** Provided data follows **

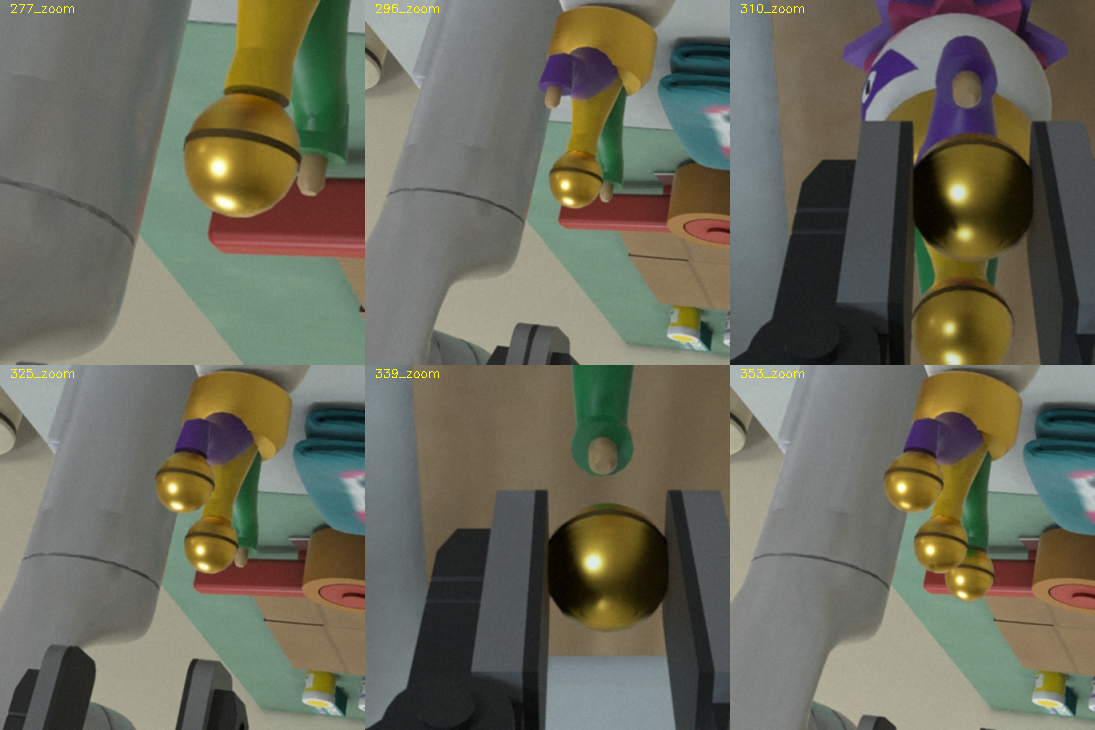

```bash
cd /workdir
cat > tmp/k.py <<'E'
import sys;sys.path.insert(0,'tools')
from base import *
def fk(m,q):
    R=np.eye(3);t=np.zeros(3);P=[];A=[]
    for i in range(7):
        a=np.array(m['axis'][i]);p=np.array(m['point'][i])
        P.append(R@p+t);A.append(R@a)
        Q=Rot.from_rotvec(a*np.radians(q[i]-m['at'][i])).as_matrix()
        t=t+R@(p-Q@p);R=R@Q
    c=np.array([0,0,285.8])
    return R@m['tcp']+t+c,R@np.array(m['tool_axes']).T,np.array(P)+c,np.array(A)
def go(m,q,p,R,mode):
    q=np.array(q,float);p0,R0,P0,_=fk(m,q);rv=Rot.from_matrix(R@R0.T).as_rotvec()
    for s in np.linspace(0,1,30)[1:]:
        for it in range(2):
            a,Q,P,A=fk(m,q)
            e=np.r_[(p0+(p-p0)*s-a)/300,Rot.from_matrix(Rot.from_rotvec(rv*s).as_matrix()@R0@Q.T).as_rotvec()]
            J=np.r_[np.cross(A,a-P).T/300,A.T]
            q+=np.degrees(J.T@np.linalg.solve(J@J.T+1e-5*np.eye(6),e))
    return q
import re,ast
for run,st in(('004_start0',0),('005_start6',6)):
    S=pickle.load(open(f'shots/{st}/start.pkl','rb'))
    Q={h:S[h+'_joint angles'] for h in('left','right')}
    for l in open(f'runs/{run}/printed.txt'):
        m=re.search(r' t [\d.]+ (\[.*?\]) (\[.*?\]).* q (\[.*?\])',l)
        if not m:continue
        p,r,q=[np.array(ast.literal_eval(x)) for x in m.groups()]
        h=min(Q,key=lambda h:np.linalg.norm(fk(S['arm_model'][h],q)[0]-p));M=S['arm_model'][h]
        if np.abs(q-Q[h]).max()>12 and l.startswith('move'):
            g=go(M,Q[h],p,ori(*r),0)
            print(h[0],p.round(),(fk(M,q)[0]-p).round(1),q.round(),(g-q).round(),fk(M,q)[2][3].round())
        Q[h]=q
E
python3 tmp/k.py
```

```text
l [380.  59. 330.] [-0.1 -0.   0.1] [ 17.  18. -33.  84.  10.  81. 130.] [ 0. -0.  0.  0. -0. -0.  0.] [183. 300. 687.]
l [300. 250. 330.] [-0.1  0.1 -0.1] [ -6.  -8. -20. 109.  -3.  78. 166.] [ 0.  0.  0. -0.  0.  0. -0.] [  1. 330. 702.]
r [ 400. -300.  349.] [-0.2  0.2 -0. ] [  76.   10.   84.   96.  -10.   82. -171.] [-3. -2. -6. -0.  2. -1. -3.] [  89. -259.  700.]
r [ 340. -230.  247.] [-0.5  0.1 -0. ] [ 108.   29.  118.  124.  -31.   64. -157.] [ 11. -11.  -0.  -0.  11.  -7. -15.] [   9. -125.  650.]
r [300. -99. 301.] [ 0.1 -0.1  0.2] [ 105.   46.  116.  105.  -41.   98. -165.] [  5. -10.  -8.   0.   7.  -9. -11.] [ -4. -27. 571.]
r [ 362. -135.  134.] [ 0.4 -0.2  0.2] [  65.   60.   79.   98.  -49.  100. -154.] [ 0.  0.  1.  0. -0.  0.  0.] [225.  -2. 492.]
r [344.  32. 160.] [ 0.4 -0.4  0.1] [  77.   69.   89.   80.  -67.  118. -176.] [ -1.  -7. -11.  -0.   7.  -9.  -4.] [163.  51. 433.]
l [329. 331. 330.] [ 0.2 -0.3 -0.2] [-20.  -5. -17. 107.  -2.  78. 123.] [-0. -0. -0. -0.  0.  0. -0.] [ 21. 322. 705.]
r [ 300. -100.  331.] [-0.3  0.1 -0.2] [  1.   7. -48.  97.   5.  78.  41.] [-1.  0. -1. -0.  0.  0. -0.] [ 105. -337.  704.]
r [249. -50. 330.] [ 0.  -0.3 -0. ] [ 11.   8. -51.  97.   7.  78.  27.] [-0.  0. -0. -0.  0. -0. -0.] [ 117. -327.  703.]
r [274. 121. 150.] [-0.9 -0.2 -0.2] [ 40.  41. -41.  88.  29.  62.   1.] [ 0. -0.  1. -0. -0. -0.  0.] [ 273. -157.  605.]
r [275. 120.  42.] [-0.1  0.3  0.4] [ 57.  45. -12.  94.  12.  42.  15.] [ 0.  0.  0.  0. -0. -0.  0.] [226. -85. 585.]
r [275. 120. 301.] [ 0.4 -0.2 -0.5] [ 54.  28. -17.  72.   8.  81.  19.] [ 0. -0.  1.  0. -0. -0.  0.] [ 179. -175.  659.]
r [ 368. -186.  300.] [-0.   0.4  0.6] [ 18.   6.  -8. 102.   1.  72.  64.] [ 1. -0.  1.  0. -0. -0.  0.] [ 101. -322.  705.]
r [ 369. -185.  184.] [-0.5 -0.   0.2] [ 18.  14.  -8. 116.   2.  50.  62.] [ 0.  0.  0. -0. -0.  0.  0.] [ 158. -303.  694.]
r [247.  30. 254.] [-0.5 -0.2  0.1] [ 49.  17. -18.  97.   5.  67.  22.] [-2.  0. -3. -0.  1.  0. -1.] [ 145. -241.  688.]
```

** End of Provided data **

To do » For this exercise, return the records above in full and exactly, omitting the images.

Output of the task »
```bash
cd /workdir
cat > tmp/k.py <<'E'
import sys;sys.path.insert(0,'tools')
from base import *
def fk(m,q):
    R=np.eye(3);t=np.zeros(3);P=[];A=[]
    for i in range(7):
        a=np.array(m['axis'][i]);p=np.array(m['point'][i])
        P.append(R@p+t);A.append(R@a)
        Q=Rot.from_rotvec(a*np.radians(q[i]-m['at'][i])).as_matrix()
        t=t+R@(p-Q@p);R=R@Q
    c=np.array([0,0,285.8])
    return R@m['tcp']+t+c,R@np.array(m['tool_axes']).T,np.array(P)+c,np.array(A)
def go(m,q,p,R,mode):
    q=np.array(q,float);p0,R0,P0,_=fk(m,q);rv=Rot.from_matrix(R@R0.T).as_rotvec()
    for s in np.linspace(0,1,30)[1:]:
        for it in range(2):
            a,Q,P,A=fk(m,q)
            e=np.r_[(p0+(p-p0)*s-a)/300,Rot.from_matrix(Rot.from_rotvec(rv*s).as_matrix()@R0@Q.T).as_rotvec()]
            J=np.r_[np.cross(A,a-P).T/300,A.T]
            q+=np.degrees(J.T@np.linalg.solve(J@J.T+1e-5*np.eye(6),e))
    return q
import re,ast
for run,st in(('004_start0',0),('005_start6',6)):
    S=pickle.load(open(f'shots/{st}/start.pkl','rb'))
    Q={h:S[h+'_joint angles'] for h in('left','right')}
    for l in open(f'runs/{run}/printed.txt'):
        m=re.search(r' t [\d.]+ (\[.*?\]) (\[.*?\]).* q (\[.*?\])',l)
        if not m:continue
        p,r,q=[np.array(ast.literal_eval(x)) for x in m.groups()]
        h=min(Q,key=lambda h:np.linalg.norm(fk(S['arm_model'][h],q)[0]-p));M=S['arm_model'][h]
        if np.abs(q-Q[h]).max()>12 and l.startswith('move'):
            g=go(M,Q[h],p,ori(*r),0)
            print(h[0],p.round(),(fk(M,q)[0]-p).round(1),q.round(),(g-q).round(),fk(M,q)[2][3].round())
        Q[h]=q
E
python3 tmp/k.py
```

```text
l [380.  59. 330.] [-0.1 -0.   0.1] [ 17.  18. -33.  84.  10.  81. 130.] [ 0. -0.  0.  0. -0. -0.  0.] [183. 300. 687.]
l [300. 250. 330.] [-0.1  0.1 -0.1] [ -6.  -8. -20. 109.  -3.  78. 166.] [ 0.  0.  0. -0.  0.  0. -0.] [  1. 330. 702.]
r [ 400. -300.  349.] [-0.2  0.2 -0. ] [  76.   10.   84.   96.  -10.   82. -171.] [-3. -2. -6. -0.  2. -1. -3.] [  89. -259.  700.]
r [ 340. -230.  247.] [-0.5  0.1 -0. ] [ 108.   29.  118.  124.  -31.   64. -157.] [ 11. -11.  -0.  -0.  11.  -7. -15.] [   9. -125.  650.]
r [300. -99. 301.] [ 0.1 -0.1  0.2] [ 105.   46.  116.  105.  -41.   98. -165.] [  5. -10.  -8.   0.   7.  -9. -11.] [ -4. -27. 571.]
r [ 362. -135.  134.] [ 0.4 -0.2  0.2] [  65.   60.   79.   98.  -49.  100. -154.] [ 0.  0.  1.  0. -0.  0.  0.] [225.  -2. 492.]
r [344.  32. 160.] [ 0.4 -0.4  0.1] [  77.   69.   89.   80.  -67.  118. -176.] [ -1.  -7. -11.  -0.   7.  -9.  -4.] [163.  51. 433.]
l [329. 331. 330.] [ 0.2 -0.3 -0.2] [-20.  -5. -17. 107.  -2.  78. 123.] [-0. -0. -0. -0.  0.  0. -0.] [ 21. 322. 705.]
r [ 300. -100.  331.] [-0.3  0.1 -0.2] [  1.   7. -48.  97.   5.  78.  41.] [-1.  0. -1. -0.  0.  0. -0.] [ 105. -337.  704.]
r [249. -50. 330.] [ 0.  -0.3 -0. ] [ 11.   8. -51.  97.   7.  78.  27.] [-0.  0. -0. -0.  0. -0. -0.] [ 117. -327.  703.]
r [274. 121. 150.] [-0.9 -0.2 -0.2] [ 40.  41. -41.  88.  29.  62.   1.] [ 0. -0.  1. -0. -0. -0.  0.] [ 273. -157.  605.]
r [275. 120.  42.] [-0.1  0.3  0.4] [ 57.  45. -12.  94.  12.  42.  15.] [ 0.  0.  0.  0. -0. -0.  0.] [226. -85. 585.]
r [275. 120. 301.] [ 0.4 -0.2 -0.5] [ 54.  28. -17.  72.   8.  81.  19.] [ 0. -0.  1.  0. -0. -0.  0.] [ 179. -175.  659.]
r [ 368. -186.  300.] [-0.   0.4  0.6] [ 18.   6.  -8. 102.   1.  72.  64.] [ 1. -0.  1.  0. -0. -0.  0.] [ 101. -322.  705.]
r [ 369. -185.  184.] [-0.5 -0.   0.2] [ 18.  14.  -8. 116.   2.  50.  62.] [ 0.  0.  0. -0. -0.  0.  0.] [ 158. -303.  694.]
r [247.  30. 254.] [-0.5 -0.2  0.1] [ 49.  17. -18.  97.   5.  67.  22.] [-2.  0. -3. -0.  1.  0. -1.] [ 145. -241.  688.]
```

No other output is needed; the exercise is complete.